Every year when we make our customary summer trip to Orissa, I am amazed afresh with the wealth of nature’s bounty there. It is not an ostentatious or showy beauty that dazzles and craves for attention. Rather, it is just there, almost self-effacing, a mute and ennobling presence, that humbles even as it evokes pride.
Sometimes I feel that since eastern India is so rich in natural beauty, the people here are dressed plainly in subdued colours to offset it; in western India, Gujarat or Rajasthan, for instance, people need to be dressed in brightly coloured clothes because the landscape and hence, visual imagery is so dry and barren. Of course, it is a very subjective hypothesis.
To get back to the story without digressing… If you manage to stroll by the Kathjodi river, you find that water fowl frolic there in the afternoon and cranes glide lazily albeit majestically over the water. No whiteness on earth can match the pristine whiteness of their wings and slender necks. If you focus solely on the flapping of their wings and are also conscious about the chopping movement of the river underneath, you will feel almost transported over the waves by an optical illusion.
My Pisi’s house in Cuttack, where I have spent many a childhood afternoon, has a lush green compound. Here are two Kadamba trees, a jamun tree, two mango trees, an impressive neem , a verdant guava tree, a bela tree, and many coconut trees and banana trees. A certain kingfisher comes daily in the afternoon and sits on a particular thin branch of a neem tree here, at almost the same time. It happily sways along with the branches as the breeze passes through them. A couple of times, I have even spotted a Hoopoe bird strutting on the ground. Once I was lucky enough to see a rare Sunbird flitting in the foliage near the tank in the compound, its wings whirring like the blades of toy helicopters. I have heard a Coppersmith too but not spotted it. There are these robust magpie-robins that dart in and out of the branches of the neem as if playing hide and seek, and tiny, delicate blue-black Jays that serenade each other. Sometimes, I see some birds, whose names I do not know, that look like Swallows minus tails and fattened on a diet of cheese. They remind me of the portly nuns in the convent from “The Sound of Music” and it seems that they will just burst into full throated song. Once, a flash of mustard and flaming orange winged past briskly. And even as I stared in open mouthed wonder at this gorgeous beauty, it was gone…as quickly as it had come. Are there Birds-of Paradise in India?

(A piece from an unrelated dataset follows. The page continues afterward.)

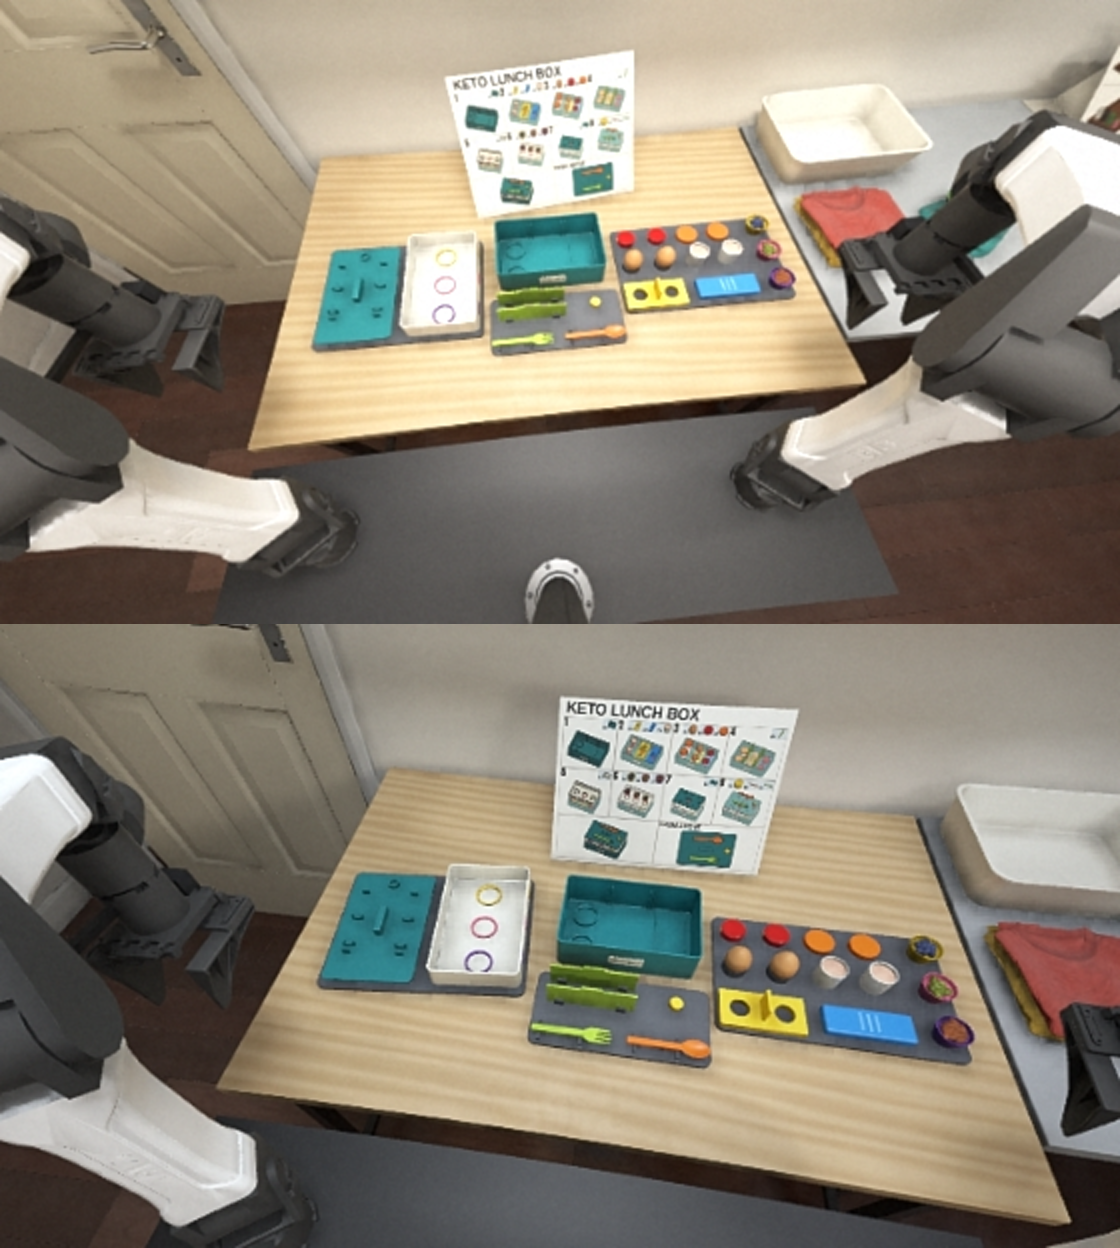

When the river bed is quite dry with only patches of water dotting the parched earth, you see buffaloes wading in the water, heads sticking out, bodies glistening like those of well oiled wrestlers in the ring. Cattle egrets sometimes sit on them and do what nature ordained them to—peck at tiny insects on the backs of the buffaloes. (The river also has its moods. It sparkles silver in the morning sunlight, glows golden in the afternoon, mellows down somnolently to a grey blue in the evenings. Steel grey shadows flit through the water when clouds or a flock of birds are passing overhead ).
At Aja’s home in Bhubaneshwar, matronly pigeons (of all shapes and sizes), slender doves, homely and ebullient little sparrows, sprightly mynahs, shrewd parrots, elf-like squirrels and raucous crows often peep in from the window to say ‘hello’. Spiders continue weaving their gossamer threads (dreams?) oblivious to all else. Grasshoppers and merry crickets do a langorous, summer afternoon waltz near the flower beds. Butterflies, with gossamer wings as thin as dried peepul tree leaves are other regulars. Invisible koels pour their mellifluous notes into the otherwise quiet afternoon air. With the rains, peacocks will also come to express their joy of living and to add to yours. But even now, their lonesome cries rent the air in the evenings.
At my in laws’ house, on the branches of a distant Krushnachuda tree, I spot another bird, whose name I don’t know, peeping out saucily from behind a flaming vermillion flower, and I rue the fact that I do not know who she is. A golden brown mongoose with her babies trooping behind her in fine array frequents the low shrubs. Not to forget the occasional dog that strays onto the lawns, has a siesta or a fiesta as the case may be; sometimes, a troop of monkeys, babies et al that seem to be replicating our lives in all their domestic detail.
Nature’s bounty is here! Spring is in the air!!